Wenn man es rein auf Ergebnisse, Erfolg und Titel herunterbricht, dann macht Löw vieles richtig, ja. Auch ich war ein Verfechter von der Ideologie Löws. Man erinnere sich an den Beef vor der WM zwischen mir und Knobel.
Unter Löw ist die Nationalmannschaft zu einer Marke geworden. Es wurde kommerzialisiert. Sicherlich war schon immer ein großer Anteil von Kommerz mit dabei in den letzten Jahrzehnten, aber so ausgeprägt wie unter Löw war es nie. Dadurch, dass es eine Marke ist, gab es auch Veränderungen, die mir mit der Zeit nicht mehr schmeckten. Die Mannschaft soll vermarktbar sein, es soll die großmöglichste Masse ansprechen, es soll ein Event sein.
Eine Marke soll auch frei von negativen Haftungen sein, daher gibt es so gut wie keine Ecken und Kanten mehr. Die Spieler sind glatt und Musterprofis. Es gibt keine Alphatiere mehr unter denen, es gibt keine eigene Meinungen mehr (selbst einem Müller und Hummels, die gern offen die eigene Meinung wiederspiegeln, wurden mit der Zeit kastriert). Schlechte Spiele werden meistens im Interview nach dem Spiel schöngeredet. Spieler, die negativ auffallen und nicht zum inneren Zirkel Löws gehören, werden aussortiert (jüngstes Beispiel Kruse). Dagegen wer in den inneren Kreis schaffte, darf den einen und anderen Bock erlauben, was die Doppelmoral der Geschichte ist. Man ist unantastbar, weswegen der eine und andere Stammspieler unter Löw bei „unbedeutenden“ Spielen, die zeitgleich (als Marke) als wichtige Spiele verkauft werden, „krankheitsbedingt“ fehlt.

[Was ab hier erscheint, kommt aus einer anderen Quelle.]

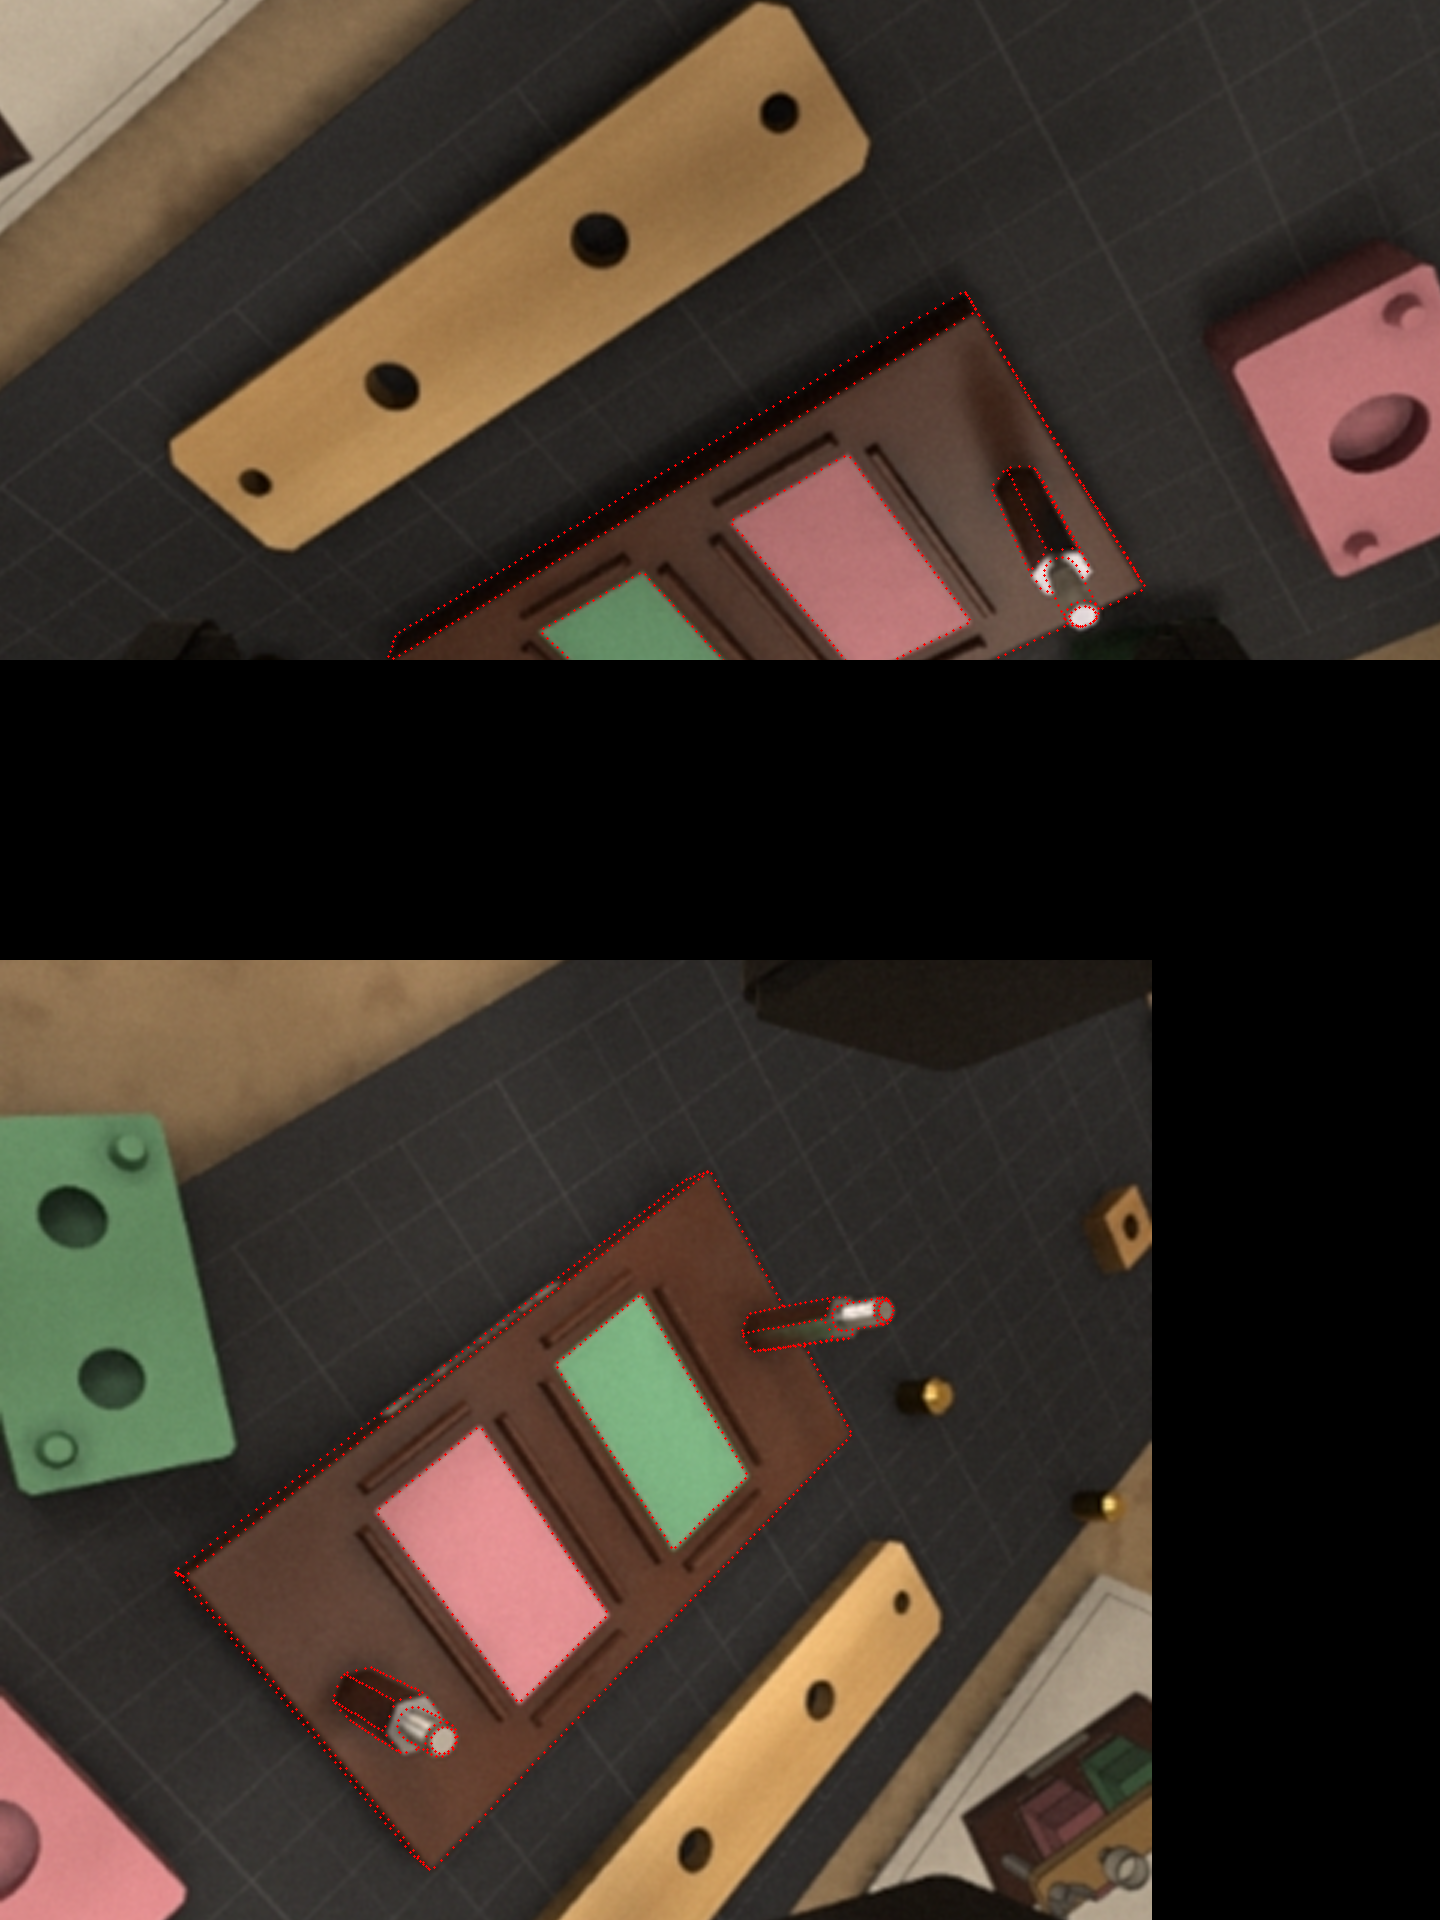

Unter Löw zählt weniger die Leistung, den man saisonal erreichte, sondern ob man in das System fügen kann. Daher sind unter Löw die üblichen Verdächtigen die unabhängig von der Leistung im Kader befinden. Auch weil das löwische Spielsystem so fest verwoben ist, dass man schwer neue Spieler einspielen lassen kann, was zu einem Teufelskreis mündet.
Löws System strebt nach Perfektion und erlaubt keine Variablen. Einerseits ist das sportlich ein schöner Gedanke, da man dadurch technisch sehr hochwertigen Fussball sieht, anderseits schränkt das die Auswahl so extrem ein, dass praktisch eine Generation kaum eine Chance erhält einen festen Kaderplatz zu erhalten. Das ist eine Entwicklung, der gefährlich werden kann, wenn Löw noch die nächste WM/EM anstrebt.
Löw hat sehr viel für das deutsche Fussball getan und dafür bin ich ihm auch dankbar, aber der Preis ist mir zu hoch. Zu einem wird die Mannschaft zu einer Marke instrumentalisiert und zum anderen ein System entwickelt, der irgendwann ein Riesenloch klaffen lässt, wenn man nicht rechtzeitig eine umfangreiche Auswahl nachzieht.
Bedenken habe ich beim Nachfolger von Löw. Wenn man das bewährte System behalten will, dann führt kein Weg an Thomas Schneider vorbei, der zur Zeit ja fleißig das löw´ische System inhaliert.
Hinzufügen muss man noch, dass es nicht allein Löw ist sondern das DFB System, da Bierhoff und Flick dies auch mit Überzeugung vertreten.
Als Nachfolger wünsche ich mir vor allem Horst Hrubesch oder falls er wieder Bock hat Jupp Heynckes.
Für mich sind Titel nicht alles. Fussball ist für mich viel mehr als das Streben nach Erfolg. Fussball hat für mich Ecken und Kanten. Höhen und Tiefen. Authentisch, nicht gekünstelt.